To Advance Polygenic Risk Scores, Large Studies Need Better Genotyping Tools

December 5, 2019

Contributed Commentary by Keith Brown

December 5, 2019 | A decade ago, the concept of a polygenic risk score had not even been cited in a genomics publication. Today, it’s almost impossible to pick up a human genetics journal or attend a conference without hearing about these new biomarkers. Polygenic risk scores—the idea of bundling many variants with modest genetic effects and using their sum total to predict disease risk—have in some cases been shown to be as reliable as monogenic factors. No wonder, then, that enthusiasm is high for applying these scores to predict susceptibility to common, complex diseases for which we do not yet have useful biomarkers.

But developing polygenic risk scores is difficult—much more difficult than identifying and validating single-variant biomarkers. The study size and marker density needed to discover variants for inclusion in these multi-component scores are significantly larger than what’s needed to discover single variants with large genetic effects.

Scaling up to the required study sizes will require significant reductions in genotyping cost and other improvements to genomic analysis technologies. Even today’s most comprehensive microarrays, for example, do not deliver the resolution required to capture all of the genetic diversity across all human populations. Scientists might need to interrogate tens of millions of variants from millions of samples in each population before finding the correct mix that will accurately predict disease risk. Whole-genome sequencing, on the other hand, generates the needed volume of data but at a prohibitive cost for the number of people who must be included in these studies.

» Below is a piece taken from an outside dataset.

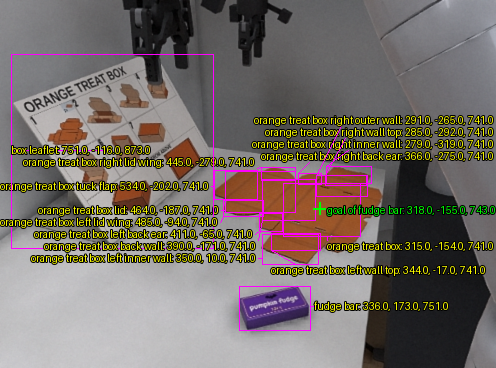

To pave the way for development of effective polygenic risk scores for a broad range of diseases, the community needs a robust, sequencing-based approach for high-throughput genotyping. Such a method will enable lower costs while generating an increased breadth of data, and it will remove the research biases associated with fixed-content microarrays.

Success Stories

Some of the best-validated polygenic risk scores to date have come from large-scale, longitudinal studies. Analyses of UK Biobank data, for instance, led to the calculation of polygenic risk scores for coronary artery disease (CAD), inflammatory bowel disease, type 2 diabetes, and other conditions. In a 2018 Nature Genetics article reporting these findings, scientists wrote: “For CAD, this prevalence is 20-fold higher than the carrier frequency of rare monogenic mutations conferring comparable risk. We propose that it is time to contemplate the inclusion of polygenic risk prediction in clinical care.” (DOI: 10.1038/s41588-018-0183-z)

Fairly early in the era of genome-wide association studies, we realized that these projects were most effective at finding highly penetrant variants with large genetic effect. This has been very important for elucidating the cause of some diseases, but it has been clear that common diseases are often too complex to be solved with a simple association to an individual variant. Polygenic risk scores offer an unprecedented chance to make inroads into these common diseases by allowing us to take advantage of many variants with more modest effects.

Study Size

These risk scores will be most useful when there is enough information to accurately capture genetic variation within each population. Choosing markers in one population, for instance, may not give the same high-resolution information about someone from another population (DOI: 10.1038/s41588-019-0512-x).

People of African descent, for example, have variation that reflects the greater number of generations that have occurred in this population compared to groups that branched out more recently. This means there have been more recombination events, or more opportunities to reshuffle genomic information, resulting in smaller haplotype blocks that require much higher resolution to find. For example, a genetic variant that reliably represents a large block in a European genome might represent a much smaller block in an African genome. Any conclusions drawn from that variant about the surrounding genomic region would likely be accurate for the European but possibly inaccurate for the African.

Because of these differences across populations, studies aimed at establishing new polygenic risk scores can only get enough statistical power by including many, many individuals. Fortunately, we do not need to rediscover the many variants that have already been identified by efforts such as the 1,000 Genomes Project or the HapMap Project—we simply need to build on their foundation. We do, however, have to improve on large-scale studies that were built on microarrays, a hybridization-based technology that can have difficulty calling some known variants and cannot detect novel variants.

To help realize the promise of polygenic risk scores, the human genetics research community will need cost-effective tools that enable high-throughput genotyping. Low-pass sequencing coverage of tens of millions of variants per person offers the necessary resolution at a feasible cost today, and promises users the opportunity to gain from continuing technical innovation. By improving the workflow upstream and downstream of modern sequencers, it should be possible to facilitate population-scale studies and generate the information needed to establish clinically actionable risk scores for many common, complex diseases.